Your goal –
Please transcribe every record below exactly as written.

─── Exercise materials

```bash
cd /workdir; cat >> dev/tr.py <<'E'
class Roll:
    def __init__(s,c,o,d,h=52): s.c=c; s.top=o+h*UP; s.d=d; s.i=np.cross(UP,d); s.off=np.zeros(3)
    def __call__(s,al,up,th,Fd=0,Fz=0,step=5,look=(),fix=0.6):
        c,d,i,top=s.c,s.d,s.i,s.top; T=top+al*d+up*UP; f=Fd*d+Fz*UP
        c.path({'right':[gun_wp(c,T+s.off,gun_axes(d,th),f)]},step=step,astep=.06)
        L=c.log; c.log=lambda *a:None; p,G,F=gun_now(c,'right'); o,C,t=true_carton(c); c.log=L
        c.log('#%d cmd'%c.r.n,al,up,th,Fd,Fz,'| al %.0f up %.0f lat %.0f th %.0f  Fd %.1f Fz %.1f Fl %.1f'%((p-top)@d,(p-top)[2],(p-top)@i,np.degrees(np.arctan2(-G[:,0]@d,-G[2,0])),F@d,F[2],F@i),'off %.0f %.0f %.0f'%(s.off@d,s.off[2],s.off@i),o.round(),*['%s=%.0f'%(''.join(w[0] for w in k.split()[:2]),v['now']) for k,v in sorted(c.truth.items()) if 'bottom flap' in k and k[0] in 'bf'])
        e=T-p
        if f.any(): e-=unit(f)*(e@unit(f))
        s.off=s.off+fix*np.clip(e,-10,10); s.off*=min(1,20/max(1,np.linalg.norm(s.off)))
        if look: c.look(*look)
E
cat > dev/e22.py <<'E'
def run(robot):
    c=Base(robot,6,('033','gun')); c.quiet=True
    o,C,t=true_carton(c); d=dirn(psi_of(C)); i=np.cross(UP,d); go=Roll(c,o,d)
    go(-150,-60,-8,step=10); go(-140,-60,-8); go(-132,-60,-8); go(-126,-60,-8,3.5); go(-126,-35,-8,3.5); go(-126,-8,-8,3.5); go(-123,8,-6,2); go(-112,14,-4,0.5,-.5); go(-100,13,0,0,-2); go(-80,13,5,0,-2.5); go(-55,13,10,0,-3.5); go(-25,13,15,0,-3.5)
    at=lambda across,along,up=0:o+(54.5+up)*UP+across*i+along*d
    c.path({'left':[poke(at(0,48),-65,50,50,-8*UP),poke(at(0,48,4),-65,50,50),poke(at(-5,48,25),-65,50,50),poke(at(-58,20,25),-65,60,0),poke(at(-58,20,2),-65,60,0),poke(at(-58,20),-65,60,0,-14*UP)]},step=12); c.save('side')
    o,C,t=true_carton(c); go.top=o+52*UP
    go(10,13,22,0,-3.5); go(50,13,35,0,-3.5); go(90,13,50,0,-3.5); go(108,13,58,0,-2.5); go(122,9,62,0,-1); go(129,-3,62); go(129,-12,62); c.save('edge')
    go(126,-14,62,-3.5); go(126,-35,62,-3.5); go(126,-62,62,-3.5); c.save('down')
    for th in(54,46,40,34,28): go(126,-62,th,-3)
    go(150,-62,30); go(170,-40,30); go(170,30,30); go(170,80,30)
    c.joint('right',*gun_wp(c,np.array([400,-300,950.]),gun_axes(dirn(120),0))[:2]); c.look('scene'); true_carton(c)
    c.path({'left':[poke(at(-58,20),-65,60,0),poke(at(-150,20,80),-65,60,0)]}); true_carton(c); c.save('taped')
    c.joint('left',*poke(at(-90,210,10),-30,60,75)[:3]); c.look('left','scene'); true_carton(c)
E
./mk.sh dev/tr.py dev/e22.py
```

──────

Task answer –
```bash
cd /workdir; cat >> dev/tr.py <<'E'
class Roll:
    def __init__(s,c,o,d,h=52): s.c=c; s.top=o+h*UP; s.d=d; s.i=np.cross(UP,d); s.off=np.zeros(3)
    def __call__(s,al,up,th,Fd=0,Fz=0,step=5,look=(),fix=0.6):
        c,d,i,top=s.c,s.d,s.i,s.top; T=top+al*d+up*UP; f=Fd*d+Fz*UP
        c.path({'right':[gun_wp(c,T+s.off,gun_axes(d,th),f)]},step=step,astep=.06)
        L=c.log; c.log=lambda *a:None; p,G,F=gun_now(c,'right'); o,C,t=true_carton(c); c.log=L
        c.log('#%d cmd'%c.r.n,al,up,th,Fd,Fz,'| al %.0f up %.0f lat %.0f th %.0f  Fd %.1f Fz %.1f Fl %.1f'%((p-top)@d,(p-top)[2],(p-top)@i,np.degrees(np.arctan2(-G[:,0]@d,-G[2,0])),F@d,F[2],F@i),'off %.0f %.0f %.0f'%(s.off@d,s.off[2],s.off@i),o.round(),*['%s=%.0f'%(''.join(w[0] for w in k.split()[:2]),v['now']) for k,v in sorted(c.truth.items()) if 'bottom flap' in k and k[0] in 'bf'])
        e=T-p
        if f.any(): e-=unit(f)*(e@unit(f))
        s.off=s.off+fix*np.clip(e,-10,10); s.off*=min(1,20/max(1,np.linalg.norm(s.off)))
        if look: c.look(*look)
E
cat > dev/e22.py <<'E'
def run(robot):
    c=Base(robot,6,('033','gun')); c.quiet=True
    o,C,t=true_carton(c); d=dirn(psi_of(C)); i=np.cross(UP,d); go=Roll(c,o,d)
    go(-150,-60,-8,step=10); go(-140,-60,-8); go(-132,-60,-8); go(-126,-60,-8,3.5); go(-126,-35,-8,3.5); go(-126,-8,-8,3.5); go(-123,8,-6,2); go(-112,14,-4,0.5,-.5); go(-100,13,0,0,-2); go(-80,13,5,0,-2.5); go(-55,13,10,0,-3.5); go(-25,13,15,0,-3.5)
    at=lambda across,along,up=0:o+(54.5+up)*UP+across*i+along*d
    c.path({'left':[poke(at(0,48),-65,50,50,-8*UP),poke(at(0,48,4),-65,50,50),poke(at(-5,48,25),-65,50,50),poke(at(-58,20,25),-65,60,0),poke(at(-58,20,2),-65,60,0),poke(at(-58,20),-65,60,0,-14*UP)]},step=12); c.save('side')
    o,C,t=true_carton(c); go.top=o+52*UP
    go(10,13,22,0,-3.5); go(50,13,35,0,-3.5); go(90,13,50,0,-3.5); go(108,13,58,0,-2.5); go(122,9,62,0,-1); go(129,-3,62); go(129,-12,62); c.save('edge')
    go(126,-14,62,-3.5); go(126,-35,62,-3.5); go(126,-62,62,-3.5); c.save('down')
    for th in(54,46,40,34,28): go(126,-62,th,-3)
    go(150,-62,30); go(170,-40,30); go(170,30,30); go(170,80,30)
    c.joint('right',*gun_wp(c,np.array([400,-300,950.]),gun_axes(dirn(120),0))[:2]); c.look('scene'); true_carton(c)
    c.path({'left':[poke(at(-58,20),-65,60,0),poke(at(-150,20,80),-65,60,0)]}); true_carton(c); c.save('taped')
    c.joint('left',*poke(at(-90,210,10),-30,60,75)[:3]); c.look('left','scene'); true_carton(c)
E
./mk.sh dev/tr.py dev/e22.py
```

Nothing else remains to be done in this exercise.